Il Canada ha annunciato dazi fino al 50 per cento su alcuni beni statunitensi, in risposta a quelli imposti da Trump

Il ministro delle Finanze e delle Entrate nazionali François-Philippe Champagne durante il discorso con cui il governo canadese ha annunciato i dazi sui beni statunitensi a Ottawa, Canada, 25 agosto 2026 (Justin Tang/The Canadian Press/AP)
Il ministro delle Finanze e delle Entrate nazionali François-Philippe Champagne durante il discorso con cui il governo canadese ha annunciato i dazi sui beni statunitensi a Ottawa, Canada, 25 agosto 2026 (Justin Tang/The Canadian Press/AP)

Il governo canadese ha annunciato ufficialmente che dall’8 settembre imporrà dazi fino al 50 per cento su alcuni beni importati dagli Stati Uniti, per un valore complessivo di beni pari a 27,6 miliardi di dollari canadesi (circa 17 miliardi di euro). Questi dazi sono una risposta a quelli del 50 per cento su alcuni beni prodotti in Canada voluti dal presidente statunitense Donald Trump. Il governo canadese aveva già annunciato nuovi dazi dopo il fallimento delle trattative, lo scorso fine settimana, ma senza dare dettagli.

Il governo canadese, guidato dal primo ministro Mark Carney, ha inoltre annunciato un piano dal valore di 7,5 miliardi di dollari canadesi (circa 4,6 miliardi di euro) per supportare le aziende e i lavoratori che saranno danneggiati dai dazi. Carney si è dimostrato uno dei leader più combattivi rispetto alla politica commerciale aggressiva di Donald Trump.

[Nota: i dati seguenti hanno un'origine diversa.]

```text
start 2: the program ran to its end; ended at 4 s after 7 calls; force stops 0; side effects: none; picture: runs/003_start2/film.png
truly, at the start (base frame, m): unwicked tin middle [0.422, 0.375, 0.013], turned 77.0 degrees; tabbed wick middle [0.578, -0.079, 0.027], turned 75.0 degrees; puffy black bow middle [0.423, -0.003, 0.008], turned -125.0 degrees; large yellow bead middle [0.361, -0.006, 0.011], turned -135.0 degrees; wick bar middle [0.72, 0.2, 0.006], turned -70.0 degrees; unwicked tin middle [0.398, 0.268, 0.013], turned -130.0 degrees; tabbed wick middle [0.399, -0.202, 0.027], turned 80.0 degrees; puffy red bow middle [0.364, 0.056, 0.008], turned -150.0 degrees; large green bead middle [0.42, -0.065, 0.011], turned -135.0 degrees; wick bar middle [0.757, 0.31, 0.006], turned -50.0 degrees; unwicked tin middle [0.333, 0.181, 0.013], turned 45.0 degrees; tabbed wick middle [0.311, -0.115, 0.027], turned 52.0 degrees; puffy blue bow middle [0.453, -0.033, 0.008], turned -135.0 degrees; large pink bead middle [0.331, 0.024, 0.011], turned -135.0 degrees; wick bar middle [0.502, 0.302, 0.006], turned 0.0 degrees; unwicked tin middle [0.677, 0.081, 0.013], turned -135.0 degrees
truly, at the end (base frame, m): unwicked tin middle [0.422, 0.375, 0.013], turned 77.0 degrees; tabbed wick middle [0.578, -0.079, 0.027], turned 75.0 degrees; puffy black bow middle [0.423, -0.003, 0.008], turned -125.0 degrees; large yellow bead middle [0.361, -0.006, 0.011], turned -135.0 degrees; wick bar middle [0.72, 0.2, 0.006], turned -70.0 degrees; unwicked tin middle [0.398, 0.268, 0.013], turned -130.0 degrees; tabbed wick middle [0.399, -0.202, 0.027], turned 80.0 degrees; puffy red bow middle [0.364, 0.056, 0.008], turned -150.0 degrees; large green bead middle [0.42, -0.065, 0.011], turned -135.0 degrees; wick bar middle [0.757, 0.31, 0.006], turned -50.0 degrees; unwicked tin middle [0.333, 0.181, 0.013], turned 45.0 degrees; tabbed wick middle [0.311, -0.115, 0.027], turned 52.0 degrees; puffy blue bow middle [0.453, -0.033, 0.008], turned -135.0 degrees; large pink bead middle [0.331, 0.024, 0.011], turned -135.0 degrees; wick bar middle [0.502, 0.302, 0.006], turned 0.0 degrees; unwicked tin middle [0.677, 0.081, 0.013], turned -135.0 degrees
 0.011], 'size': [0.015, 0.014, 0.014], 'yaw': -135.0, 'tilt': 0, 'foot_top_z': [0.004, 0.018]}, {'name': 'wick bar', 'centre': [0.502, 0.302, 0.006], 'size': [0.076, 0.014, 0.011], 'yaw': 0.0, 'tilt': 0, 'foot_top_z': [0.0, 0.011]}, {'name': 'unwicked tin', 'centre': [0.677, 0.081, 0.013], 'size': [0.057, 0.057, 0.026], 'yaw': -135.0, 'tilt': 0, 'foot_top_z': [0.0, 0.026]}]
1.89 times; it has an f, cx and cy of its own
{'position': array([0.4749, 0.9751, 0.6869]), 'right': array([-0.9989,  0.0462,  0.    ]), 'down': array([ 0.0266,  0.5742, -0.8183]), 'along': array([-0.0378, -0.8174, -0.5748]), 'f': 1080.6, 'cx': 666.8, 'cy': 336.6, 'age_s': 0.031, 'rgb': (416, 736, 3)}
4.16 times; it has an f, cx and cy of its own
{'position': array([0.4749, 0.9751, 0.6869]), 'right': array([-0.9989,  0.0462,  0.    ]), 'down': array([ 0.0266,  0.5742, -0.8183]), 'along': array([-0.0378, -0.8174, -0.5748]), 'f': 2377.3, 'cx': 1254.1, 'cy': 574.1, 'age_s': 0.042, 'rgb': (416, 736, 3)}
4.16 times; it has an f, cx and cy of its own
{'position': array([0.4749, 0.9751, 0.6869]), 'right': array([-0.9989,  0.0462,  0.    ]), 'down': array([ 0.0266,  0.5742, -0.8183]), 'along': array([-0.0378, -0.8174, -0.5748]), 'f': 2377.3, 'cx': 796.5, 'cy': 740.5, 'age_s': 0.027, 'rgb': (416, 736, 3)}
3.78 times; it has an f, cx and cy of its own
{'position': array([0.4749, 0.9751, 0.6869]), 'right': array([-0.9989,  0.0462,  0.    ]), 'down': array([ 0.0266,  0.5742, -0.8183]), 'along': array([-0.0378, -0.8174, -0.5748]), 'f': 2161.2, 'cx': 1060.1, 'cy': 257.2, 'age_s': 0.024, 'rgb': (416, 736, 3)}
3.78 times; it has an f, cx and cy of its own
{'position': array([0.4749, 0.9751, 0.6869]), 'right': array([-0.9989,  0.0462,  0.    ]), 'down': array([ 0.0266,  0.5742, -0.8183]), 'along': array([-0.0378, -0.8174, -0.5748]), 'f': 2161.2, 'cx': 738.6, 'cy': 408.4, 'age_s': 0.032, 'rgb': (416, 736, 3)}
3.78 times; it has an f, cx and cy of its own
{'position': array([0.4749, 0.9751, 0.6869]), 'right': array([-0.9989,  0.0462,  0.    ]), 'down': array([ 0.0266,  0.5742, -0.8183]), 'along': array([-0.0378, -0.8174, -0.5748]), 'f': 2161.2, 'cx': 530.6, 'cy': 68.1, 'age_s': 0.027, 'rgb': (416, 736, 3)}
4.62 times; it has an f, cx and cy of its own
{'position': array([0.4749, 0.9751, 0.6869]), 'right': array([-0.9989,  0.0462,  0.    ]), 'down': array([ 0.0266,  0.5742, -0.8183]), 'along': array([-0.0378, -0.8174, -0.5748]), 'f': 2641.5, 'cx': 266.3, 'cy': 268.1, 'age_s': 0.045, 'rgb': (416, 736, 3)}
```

I dazi imposti dal Canada sui beni importati dagli Stati Uniti avranno varie aliquote. Saranno pari al 50 per cento del valore per acciaio e alluminio, che in precedenza erano soggetti solo a un dazio del 25 per cento, e per varie altre merci, tra cui prodotti di arredamento e di abbigliamento. Saranno del 25 per cento per elettrodomestici, latticini, pesce e frutti di mare, nonché per alcuni prodotti derivati dall’acciaio e dall’alluminio. E saranno del 15 per cento per determinati tipi di utensili e macchinari, tra cui carrelli elevatori e impianti di climatizzazione.

Il Canada e gli Stati Uniti hanno da molti decenni grossi scambi commerciali favoriti anche dal fatto di condividere un lungo confine. Trump tuttavia ha portato avanti una politica di guerra commerciale con molti alleati statunitensi, tra cui anche il Canada: ha usato i dazi come strumento di pressione economica per spingere i paesi ad accettare accordi commerciali, che secondo lui erano maggiormente favorevoli agli Stati Uniti. Secondo Carney però il Canada non deve cedere a questa pressione, e ha quindi risposto imponendo dazi a sua volta.